Ratgeber

Zatar, Baharat und Garam Masala – Orientalische Gewürzmischungen

Gewürzmischungen gibt es viele, aber diese dürfen Sie auf keinen Fall verpassen: Zatar, Baharat und Garam Masala verleihen jedem Gericht die richtige Würze.

Zatar

Zatar besteht aus Thymian, Oregano, Sesamkernen, Salz und Sumach, aber seine Zutaten und die Zubereitung variieren mit der Region, sodass fast jede Familie ihr eigenes Rezept hat. Klassisch wird die Gewürzmischung, die in Arabien und im nahen Osten ihren Ursprung hat, mit Olivenöl vermischt und vor dem Backen auf ein Fladenbrot gestrichen. Zudem ist Zatar als Marinade für Fleischgerichte und als „Hummus-Gewürz“ sehr beliebt und hat eine verdauungsfördernde und immunstärkende Wirkung. Im arabischen Raum ist die Gewürzmischung zum Frühstück besonders gefragt: Brot wird in Olivenöl getunkt und dann in den Zatar. Verfeinern können Sie dies mit Frischkäse, Tomaten und Eiern.

Baharat

Grob übersetzt bedeutet Baharat „Gewürze“ und wird in vielen Ländern Arabiens als „Mutter aller Gewürzmischungen“ bezeichnet, denn sie gehört zu den weitverbreitetsten Gewürzmischungen überhaupt. Die Herstellung ist von Familie zu Familie unterschiedlich und verhält sich dadurch wie Curry: Anzahl und Zusammensetzung der Gewürze sind bei niemanden dieselben. Traditionell wird Baharat aus schwarzem Pfeffer, rosenscharfer Paprika, Nelken, Koriander, Zimt, Muskat und Kardamom hergestellt.
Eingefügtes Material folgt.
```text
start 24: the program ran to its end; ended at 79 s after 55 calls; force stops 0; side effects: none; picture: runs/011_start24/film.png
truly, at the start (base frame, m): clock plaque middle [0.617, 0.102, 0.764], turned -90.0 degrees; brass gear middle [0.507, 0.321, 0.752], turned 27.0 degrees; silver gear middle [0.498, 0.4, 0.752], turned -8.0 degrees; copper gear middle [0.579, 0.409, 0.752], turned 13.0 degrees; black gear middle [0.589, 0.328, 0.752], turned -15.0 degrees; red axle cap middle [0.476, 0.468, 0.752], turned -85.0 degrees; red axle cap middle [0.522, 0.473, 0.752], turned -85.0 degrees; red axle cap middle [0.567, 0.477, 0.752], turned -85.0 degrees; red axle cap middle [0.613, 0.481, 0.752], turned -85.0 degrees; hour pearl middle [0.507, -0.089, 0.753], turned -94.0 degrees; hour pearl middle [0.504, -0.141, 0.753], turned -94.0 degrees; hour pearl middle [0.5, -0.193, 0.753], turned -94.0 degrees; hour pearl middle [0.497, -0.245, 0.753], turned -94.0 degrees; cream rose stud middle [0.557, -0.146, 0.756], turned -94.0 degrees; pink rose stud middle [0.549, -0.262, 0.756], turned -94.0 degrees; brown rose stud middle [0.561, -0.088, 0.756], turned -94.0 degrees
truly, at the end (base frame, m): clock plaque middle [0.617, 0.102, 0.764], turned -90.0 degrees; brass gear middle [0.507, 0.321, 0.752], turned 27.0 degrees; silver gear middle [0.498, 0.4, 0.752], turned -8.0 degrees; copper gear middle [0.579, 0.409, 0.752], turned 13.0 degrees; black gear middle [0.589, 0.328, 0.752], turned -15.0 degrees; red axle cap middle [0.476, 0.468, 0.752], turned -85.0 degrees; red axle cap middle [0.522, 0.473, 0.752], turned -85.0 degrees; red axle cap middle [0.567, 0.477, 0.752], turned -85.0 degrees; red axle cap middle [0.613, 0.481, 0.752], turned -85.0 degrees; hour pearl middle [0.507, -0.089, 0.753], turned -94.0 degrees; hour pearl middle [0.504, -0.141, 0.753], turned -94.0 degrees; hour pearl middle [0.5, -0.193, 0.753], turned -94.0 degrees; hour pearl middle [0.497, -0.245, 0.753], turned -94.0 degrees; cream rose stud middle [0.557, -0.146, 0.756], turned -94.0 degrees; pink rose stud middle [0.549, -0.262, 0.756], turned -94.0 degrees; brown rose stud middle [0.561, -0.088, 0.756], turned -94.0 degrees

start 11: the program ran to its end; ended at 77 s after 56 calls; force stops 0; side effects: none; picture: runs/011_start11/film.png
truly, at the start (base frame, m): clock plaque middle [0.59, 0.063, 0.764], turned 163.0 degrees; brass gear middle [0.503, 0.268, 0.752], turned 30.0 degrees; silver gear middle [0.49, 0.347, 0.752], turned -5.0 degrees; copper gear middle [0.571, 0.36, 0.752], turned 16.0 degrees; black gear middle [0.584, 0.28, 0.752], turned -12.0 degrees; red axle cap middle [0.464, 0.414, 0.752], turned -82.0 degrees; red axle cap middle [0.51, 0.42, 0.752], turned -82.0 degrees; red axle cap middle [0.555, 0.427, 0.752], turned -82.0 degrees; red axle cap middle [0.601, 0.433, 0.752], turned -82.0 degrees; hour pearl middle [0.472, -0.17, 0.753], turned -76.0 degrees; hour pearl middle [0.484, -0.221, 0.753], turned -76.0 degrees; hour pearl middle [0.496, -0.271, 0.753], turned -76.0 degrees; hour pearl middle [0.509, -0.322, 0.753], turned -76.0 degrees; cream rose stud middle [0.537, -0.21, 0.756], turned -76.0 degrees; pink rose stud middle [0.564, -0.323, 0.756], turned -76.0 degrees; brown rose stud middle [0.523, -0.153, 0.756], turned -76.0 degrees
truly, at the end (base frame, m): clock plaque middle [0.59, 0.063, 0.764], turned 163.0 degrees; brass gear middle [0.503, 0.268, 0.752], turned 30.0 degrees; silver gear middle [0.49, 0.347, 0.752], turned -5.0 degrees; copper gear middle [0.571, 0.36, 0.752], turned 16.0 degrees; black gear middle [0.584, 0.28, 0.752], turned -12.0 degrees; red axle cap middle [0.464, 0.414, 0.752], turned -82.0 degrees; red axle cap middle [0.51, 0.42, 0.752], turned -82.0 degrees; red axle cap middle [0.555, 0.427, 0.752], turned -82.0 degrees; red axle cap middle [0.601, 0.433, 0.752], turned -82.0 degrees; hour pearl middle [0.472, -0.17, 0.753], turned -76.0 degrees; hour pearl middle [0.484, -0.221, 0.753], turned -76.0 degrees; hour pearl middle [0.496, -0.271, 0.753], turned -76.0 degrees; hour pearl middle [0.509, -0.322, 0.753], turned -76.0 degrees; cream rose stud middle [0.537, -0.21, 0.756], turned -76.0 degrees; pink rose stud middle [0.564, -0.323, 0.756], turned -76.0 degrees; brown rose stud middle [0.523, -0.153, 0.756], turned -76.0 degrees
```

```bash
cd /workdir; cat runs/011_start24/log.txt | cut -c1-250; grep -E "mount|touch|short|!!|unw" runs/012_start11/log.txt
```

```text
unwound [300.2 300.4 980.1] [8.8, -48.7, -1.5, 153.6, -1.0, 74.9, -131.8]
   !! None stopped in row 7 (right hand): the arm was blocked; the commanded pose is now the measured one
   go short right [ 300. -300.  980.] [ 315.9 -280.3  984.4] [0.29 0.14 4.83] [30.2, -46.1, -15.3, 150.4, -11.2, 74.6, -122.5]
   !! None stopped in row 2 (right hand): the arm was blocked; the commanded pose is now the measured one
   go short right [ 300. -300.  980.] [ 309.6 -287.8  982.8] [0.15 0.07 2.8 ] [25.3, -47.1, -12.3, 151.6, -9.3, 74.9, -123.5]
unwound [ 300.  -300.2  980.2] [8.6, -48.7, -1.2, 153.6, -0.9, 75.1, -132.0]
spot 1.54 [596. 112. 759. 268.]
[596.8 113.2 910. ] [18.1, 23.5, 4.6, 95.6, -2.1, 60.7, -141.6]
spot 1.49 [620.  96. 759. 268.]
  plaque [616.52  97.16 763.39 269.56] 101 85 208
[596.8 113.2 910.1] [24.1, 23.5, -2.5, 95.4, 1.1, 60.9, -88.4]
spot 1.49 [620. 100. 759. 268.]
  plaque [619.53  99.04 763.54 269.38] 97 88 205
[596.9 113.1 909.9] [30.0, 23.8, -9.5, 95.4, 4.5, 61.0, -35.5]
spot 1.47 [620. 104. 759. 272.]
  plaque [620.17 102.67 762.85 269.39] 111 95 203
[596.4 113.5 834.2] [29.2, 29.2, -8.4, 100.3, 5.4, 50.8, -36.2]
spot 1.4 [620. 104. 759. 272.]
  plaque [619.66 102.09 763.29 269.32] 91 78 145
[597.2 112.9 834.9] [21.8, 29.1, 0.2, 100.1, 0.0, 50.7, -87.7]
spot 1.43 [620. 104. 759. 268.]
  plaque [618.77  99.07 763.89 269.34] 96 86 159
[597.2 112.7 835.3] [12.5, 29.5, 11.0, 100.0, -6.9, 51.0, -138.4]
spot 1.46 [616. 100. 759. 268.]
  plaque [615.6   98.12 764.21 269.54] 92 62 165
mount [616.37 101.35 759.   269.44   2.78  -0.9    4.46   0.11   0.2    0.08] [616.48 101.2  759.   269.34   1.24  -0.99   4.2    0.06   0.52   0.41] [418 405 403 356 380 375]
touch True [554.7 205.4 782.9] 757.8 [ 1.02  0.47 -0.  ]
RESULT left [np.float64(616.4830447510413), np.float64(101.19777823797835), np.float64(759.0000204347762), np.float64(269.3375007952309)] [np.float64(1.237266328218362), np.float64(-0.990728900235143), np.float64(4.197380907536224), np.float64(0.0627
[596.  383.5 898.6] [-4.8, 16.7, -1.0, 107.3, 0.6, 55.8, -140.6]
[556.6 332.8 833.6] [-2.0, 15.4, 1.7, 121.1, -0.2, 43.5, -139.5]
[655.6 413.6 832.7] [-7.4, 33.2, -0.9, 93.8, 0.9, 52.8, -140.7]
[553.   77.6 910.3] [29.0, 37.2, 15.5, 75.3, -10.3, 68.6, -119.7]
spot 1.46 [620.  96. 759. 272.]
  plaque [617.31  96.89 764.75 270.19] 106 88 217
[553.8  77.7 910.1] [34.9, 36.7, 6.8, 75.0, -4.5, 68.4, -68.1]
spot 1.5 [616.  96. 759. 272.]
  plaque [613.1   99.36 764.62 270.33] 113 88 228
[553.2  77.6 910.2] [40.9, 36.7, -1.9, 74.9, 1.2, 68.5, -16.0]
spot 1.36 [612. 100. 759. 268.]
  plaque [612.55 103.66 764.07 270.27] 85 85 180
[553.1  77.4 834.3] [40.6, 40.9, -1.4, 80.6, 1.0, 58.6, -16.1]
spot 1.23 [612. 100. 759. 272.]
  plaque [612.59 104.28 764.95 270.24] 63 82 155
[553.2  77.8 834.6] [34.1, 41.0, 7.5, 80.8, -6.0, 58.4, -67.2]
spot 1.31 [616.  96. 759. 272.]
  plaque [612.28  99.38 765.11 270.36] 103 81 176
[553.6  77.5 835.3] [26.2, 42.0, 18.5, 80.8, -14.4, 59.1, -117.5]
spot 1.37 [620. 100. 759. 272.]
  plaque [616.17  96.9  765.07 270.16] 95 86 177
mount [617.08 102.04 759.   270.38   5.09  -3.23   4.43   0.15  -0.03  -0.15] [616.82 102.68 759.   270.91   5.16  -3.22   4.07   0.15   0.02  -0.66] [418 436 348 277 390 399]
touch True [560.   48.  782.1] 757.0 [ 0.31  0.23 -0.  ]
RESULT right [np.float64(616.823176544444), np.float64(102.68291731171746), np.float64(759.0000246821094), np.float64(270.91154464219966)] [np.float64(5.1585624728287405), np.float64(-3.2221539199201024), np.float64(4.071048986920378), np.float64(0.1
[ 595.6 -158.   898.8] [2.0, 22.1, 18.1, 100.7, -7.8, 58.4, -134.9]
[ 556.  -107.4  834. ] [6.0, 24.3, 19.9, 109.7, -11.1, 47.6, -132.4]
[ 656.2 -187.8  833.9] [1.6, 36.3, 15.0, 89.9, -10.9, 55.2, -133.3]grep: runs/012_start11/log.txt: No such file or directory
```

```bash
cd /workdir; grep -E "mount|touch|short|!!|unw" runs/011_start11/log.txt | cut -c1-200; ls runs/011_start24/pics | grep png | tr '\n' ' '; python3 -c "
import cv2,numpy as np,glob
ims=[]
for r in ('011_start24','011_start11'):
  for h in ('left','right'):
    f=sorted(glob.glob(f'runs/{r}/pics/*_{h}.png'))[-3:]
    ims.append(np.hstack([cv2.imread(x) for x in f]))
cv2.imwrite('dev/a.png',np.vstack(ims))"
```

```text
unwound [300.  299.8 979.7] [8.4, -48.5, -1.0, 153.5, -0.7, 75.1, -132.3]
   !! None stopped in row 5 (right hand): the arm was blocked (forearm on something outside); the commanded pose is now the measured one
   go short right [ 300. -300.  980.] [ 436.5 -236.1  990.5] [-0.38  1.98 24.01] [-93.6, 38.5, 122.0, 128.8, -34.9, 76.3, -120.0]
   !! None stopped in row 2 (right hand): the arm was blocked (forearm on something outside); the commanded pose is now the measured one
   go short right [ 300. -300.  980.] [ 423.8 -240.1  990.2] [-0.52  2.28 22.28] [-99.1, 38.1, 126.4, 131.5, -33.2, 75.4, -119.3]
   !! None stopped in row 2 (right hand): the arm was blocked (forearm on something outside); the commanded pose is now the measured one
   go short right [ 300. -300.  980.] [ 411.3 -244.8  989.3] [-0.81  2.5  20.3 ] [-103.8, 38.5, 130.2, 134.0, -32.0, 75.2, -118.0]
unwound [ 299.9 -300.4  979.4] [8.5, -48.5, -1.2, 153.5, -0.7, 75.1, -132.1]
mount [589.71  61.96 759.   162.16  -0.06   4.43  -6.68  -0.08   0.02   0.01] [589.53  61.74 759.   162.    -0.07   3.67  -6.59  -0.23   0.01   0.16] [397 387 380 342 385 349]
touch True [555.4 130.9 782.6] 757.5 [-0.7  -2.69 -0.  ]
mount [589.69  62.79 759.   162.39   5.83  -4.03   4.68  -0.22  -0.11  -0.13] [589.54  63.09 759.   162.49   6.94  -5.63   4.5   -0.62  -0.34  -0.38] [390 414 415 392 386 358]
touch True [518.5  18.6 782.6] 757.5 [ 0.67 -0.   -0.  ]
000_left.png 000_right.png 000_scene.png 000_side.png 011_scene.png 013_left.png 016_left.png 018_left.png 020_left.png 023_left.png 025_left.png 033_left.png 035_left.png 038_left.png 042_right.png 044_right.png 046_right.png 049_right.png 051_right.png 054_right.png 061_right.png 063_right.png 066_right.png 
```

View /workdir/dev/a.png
Nicht nur bei Fleisch- und Fischgerichten kann Baharat als Marinade angewendet werden – was unter anderem dafür sorgt, dass frisches Fleisch länger genießbar bleibt – Kartoffeln, Gemüse und Tomatensauce lassen sich ebenfalls gut mit der Gewürzmischung verfeinern.

Garam Masala

Der Name des indischen Garam Masala hat die Bedeutung „heißes Gewürz“, da die traditionell enthaltenden Gewürze eine erhitzende Wirkung auf den Körper haben. So ist die Gewürzmischung aus Zimt, Kardamom, Nelken, Kreuzkümmel, Muskat und Pfeffer zusammengesetzt, lässt sich jedoch durch zahlreiche andere Gewürze, wie Chili, Knoblauch, Ingwer und Koriander ergänzen. Dank starkem Aroma wird Garam Masala meist bei Fleischgerichten als Würzung genutzt, aber im Dip, in der Suppe, in Currys, oder im Tee – für ein besonders intensives Geschmackserlebnis – findet die Gewürzmischung genauso Verwendung. In der Regel wird Garam Masala als Grundgeschmack genutzt, weshalb in vielen indischen Gerichten weitere Gewürze aufzufinden sind. Die Gewürzmischung ist nicht nur ein kulinarischer Genuss, sondern hat zusätzlich antibakterielle Eigenschaften, regt die Durchblutung an und verbessert die Verdauung.